Bricks mean more, it was bricklaying you turned to when the fit of university was not right for you, when you had to face up to dashing the expectations of your parents to “become something”. How brave for you to accept their plans were not for you. I can recall your voice telling me this story, and I hope I can say I was listening with empathy.

So making a future with your mind was not right, and you went out to do so doing work with your hands. You and Mom, newlyweds, drove that Nash Rambler to visit family in FLorida, hoping for a new life. And there were no jobs to be found, and back you cam. Another set back? I do not know how you took it, but you kept at the work, eventually getting a degree via correspondence course, eventually a white color job in a contracting firm and later the US Government.

And when done, you could not be happier to be setting bricks in the sand, as you had made a path for your own life.

And where does the path lead? To me…


cc licensed ( BY ) flickr photo shared by cogdogblog

With even more fondness I found a photo of myself, working on making a path of my own at the house I owned in Scottsdale, almost in the same position as my Dad’s photo. And with the same sense of satisfaction of working with my hands, despite the work of my life being sitting in front of a computer. Maybe even the same smile.

Even later, when I am living in my small box of a house amongst the pine forest of Arizona, some of my greatest rewards are being outside, making paths, though not out of bricks, but of the naturally occurring blocks of sandstone.


cc licensed ( BY ) flickr photo shared by cogdogblog

Can I really describe why doing this activity is appealing? Only partly. I know in my heart, but what resides in there does nto often make for a good translation to text. There is again the pride of working with my hands, but also of visualizing what I think I want, and while doing the work, finding that the very act of it changes those plans– usually for the better. Organically. Perhaps, even rhizomatically.

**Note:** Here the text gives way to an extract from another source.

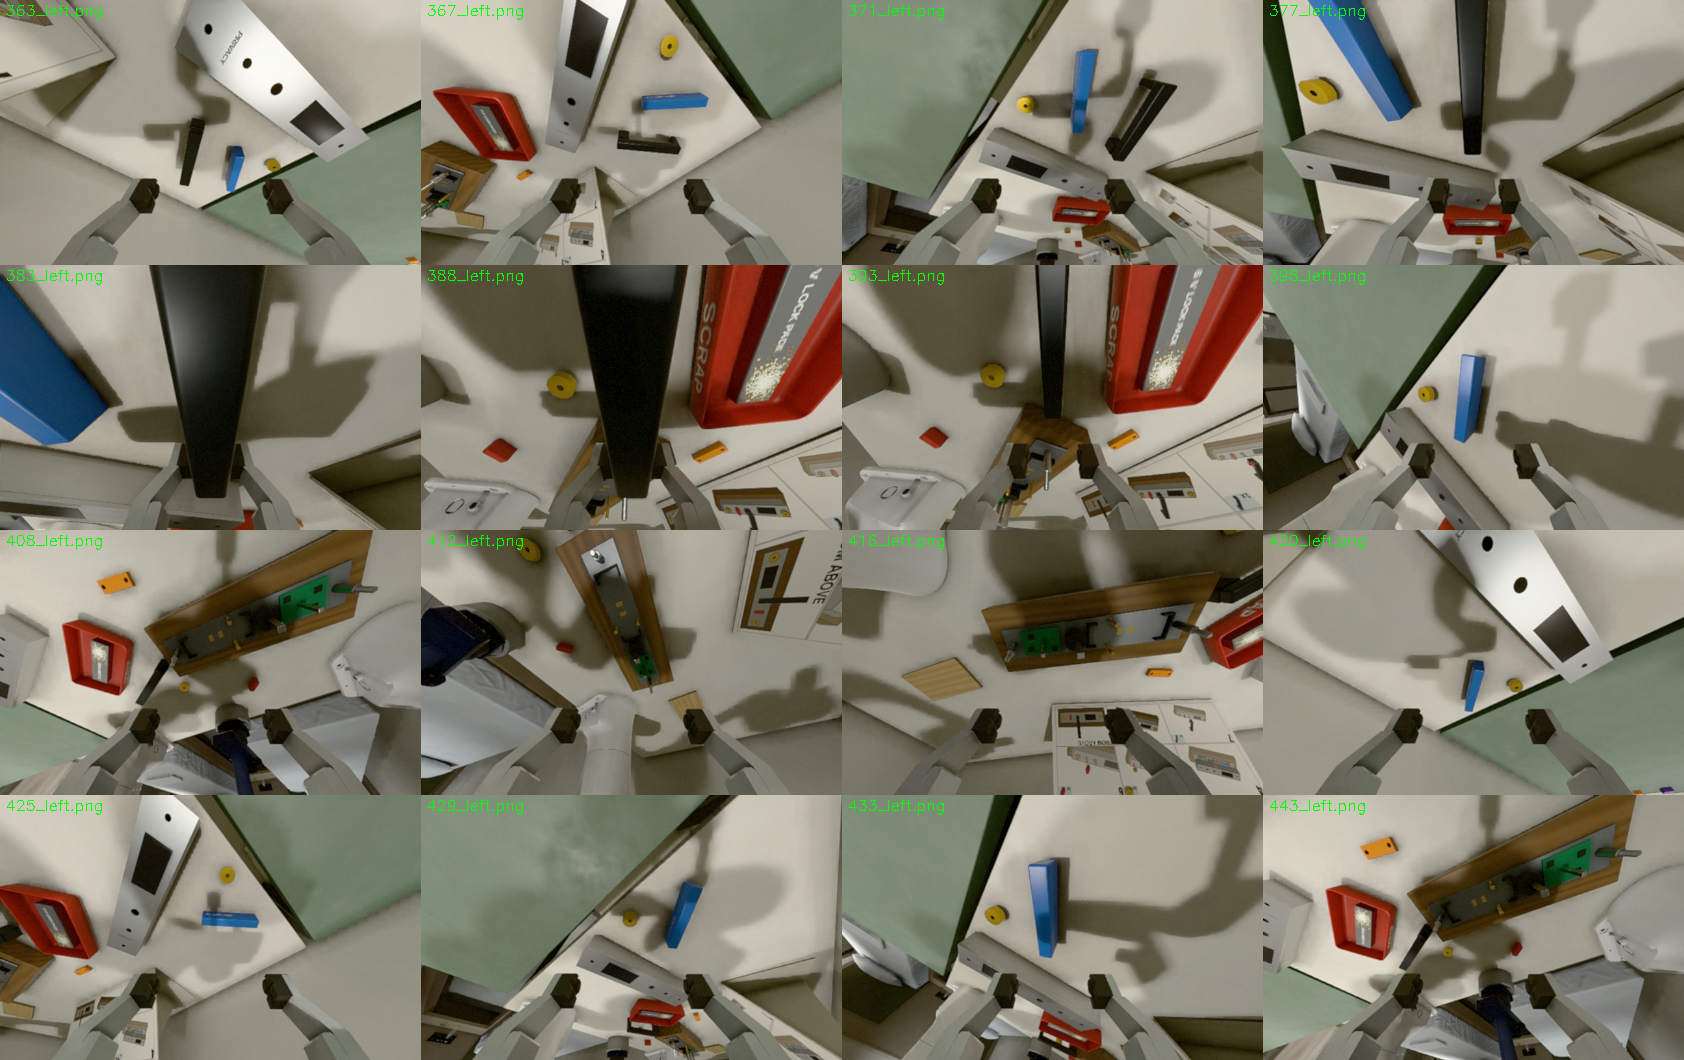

While I am doing this kind of work, and I am thinking of my Dad, I am grappling with the fact that I knew so little of what made him tick (or not tick), what his hopes/dreams/worries were.


cc licensed ( BY ) flickr photo shared by cogdogblog

There is so little I am left more or less to project it or guess or heck, write a narrative. There are no blog archives for me to reference, no search tool. How do we even commit these thoughts/ideas to a form to be understood? It is some of what drives me to write here, and it is mostly for my sake, and yet– yet– it is still just a partial window. But it is something to start from. And more than nothing.

Among the other memorabilia I found was a newsletter from the fraternity my Dad joined while he was at the University of Maryland in the 1940s. I have a challenge following the bricks from the quiet man I knew as “Dad” to the young man living life up (I hope) on campus. Were our parents really ever young? irreverent? Irresponsible? ireregular? Of course the were, I know rationally, but that line is hard to follow back to the times of our parents as.. cool as we think we are.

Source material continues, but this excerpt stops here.